Even more significant, it led to a resolve to establish contact with three smaller Presbyterian bodies in Scotland with which the national church has no diplomatic relations: the Free Church, the Free Presbyterian Church, and the Reformed Presbyterian Church—at least two of which are not on speaking terms with each other.
When the moderator visited Pope John fourteen years ago, I expressed the hope in this journal that, having crossed the continent to Rome, he might now cross the street (literally) to the Free Church assembly where an equally notable, if much less spectacular, task of reconciliation still remained to be done. (A Kirk newspaper called the comment “mischievous.”) Apart from one well-meaning but clumsily executed overture in 1965, the Kirk has done little to bridge the gulf between it and brethren who share its Reformation and Knoxian heritage.

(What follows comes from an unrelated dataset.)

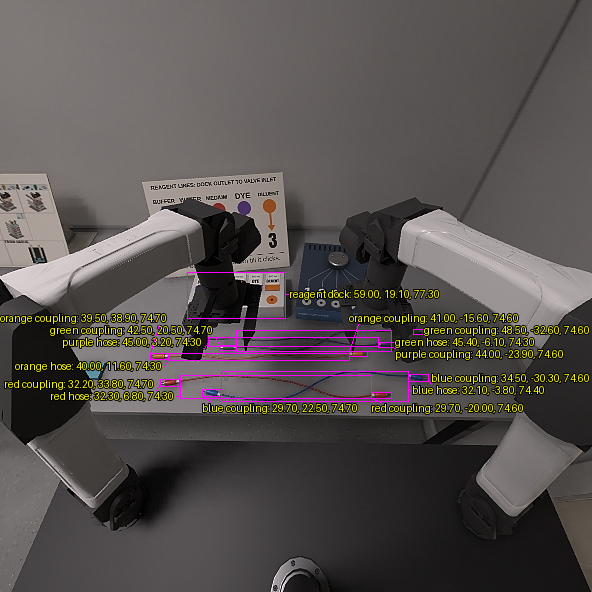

It comes down to a question of priorities. The assembly may yet find that it was a tactical error to invite Archbishop Winning before inviting estranged Presbyterians. Rapprochement with the latter would have been difficult in any case; Archbishop Winning has now made it all but impossible.
Let me end not on a note of gloom but on this thoughtful word from the Kirk’s Overseas Council: “Western society may well need to be spoken to by those of other lands who have discovered the glories of the Gospel. So when we insist that the work in other lands goes forward we may well be ensuring that the day of revival for Scotland is on the way.” John Knox, it may be, has not quite been forgotten.